IU study finds differences in COVID-19 and other coronavirus which may be the reason it is so hard to control
Even as the world continues to grapple with the COVID-19 pandemic, scientists are still trying to find antiviral therapies to treat those who become infected.
"As the COVID-19 pandemic continues, the need for developing effective treatment is necessary to save lives and to break the transmission chain," said Keisuke Ejima, assistant research scientist at the IU School of Public Health-Bloomington and lead author of a series of studies. "However, we need to understand the biological characteristics of this virus and appropriately design clinical studies to identify effective treatment."
A recent study from an international research group including Indiana University found that SARS-CoV-2, the virus that causes COVID-19, is very different, biologically and clinically, from other coronaviruses. That difference may be associated with the difficulty in controlling disease spread and disease burden. The study was published in PLoS Biology.
Using a mathematical model, researchers investigated how the viral load of SARS-CoV-2 changes over time within humans at acute phase of infection. They particularly focused on the timing of peak viral load and compared it with other coronaviruses. They found that the peak appears about two days after symptom onset for SARS-CoV-2, which is far shorter than the other coronaviruses, such as SARS-CoV-1 at 7.2 days and MERS at 12.2 days.
"It is known that antiviral treatment needs to be initiated before symptom onset. So our work shows that we have only two days of 'grace period,' which makes this really challenging," Ejima said. "Do you go to see doctors just because you have a mild fever? You may wait several days. However, at this point, it might be too late to start antiviral treatment for this virus."
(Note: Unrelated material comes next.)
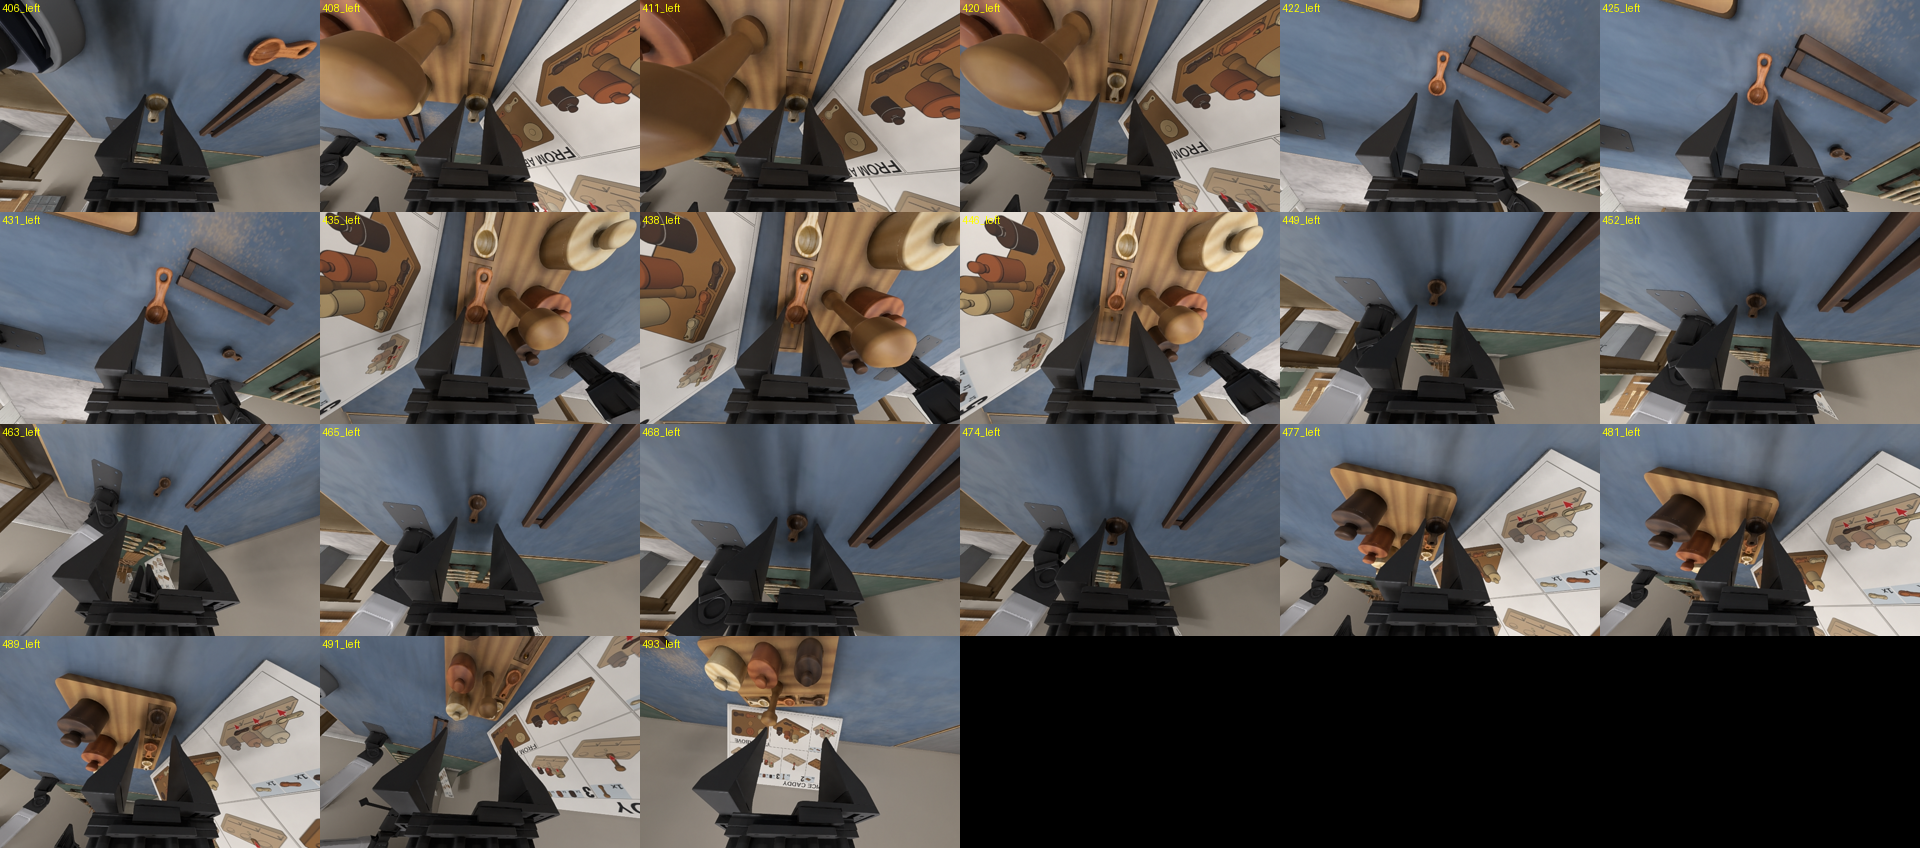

Ejima said the other finding from this study is that the viral load peak appears early after symptom onset, which suggests that the virus is transmissible even before symptom onset. This is why people need to keep wearing masks even when they are not sick.
The team is also studying why clinical studies investigating the effect of antivirals for SARS-CoV-2 mostly fail to see significant findings using the same framework. According to their research, an appropriate study design for clinical trials is the key.
Clinical trials have been conducted to identify effective drugs, and those trials recruited patients who are randomly assigned to treatment and placebo groups. Outcomes, such as recovery, are compared between the groups.
Based on the previous analyses of viral load dynamics, Ejima’s team computed how many patients need to be recruited in clinical trials to see significant effects of antivirals. They found that if patients are recruited to clinical trials regardless of the time since symptom onset, the number should be over 10,000, which is unreasonably large. With smaller numbers, many patients are recruited too late to see effective antiviral treatment. However, if they only recruit patients within two days since symptom onset, they found that only 500 patients need to be recruited.
"Even though antivirals are effective, their true effect cannot be observed if the timing of treatment is not considered," Ejima said. "I am afraid many clinical trial studies prematurely concluded that the treatment was not effective just because patients were recruited way after symptom onset."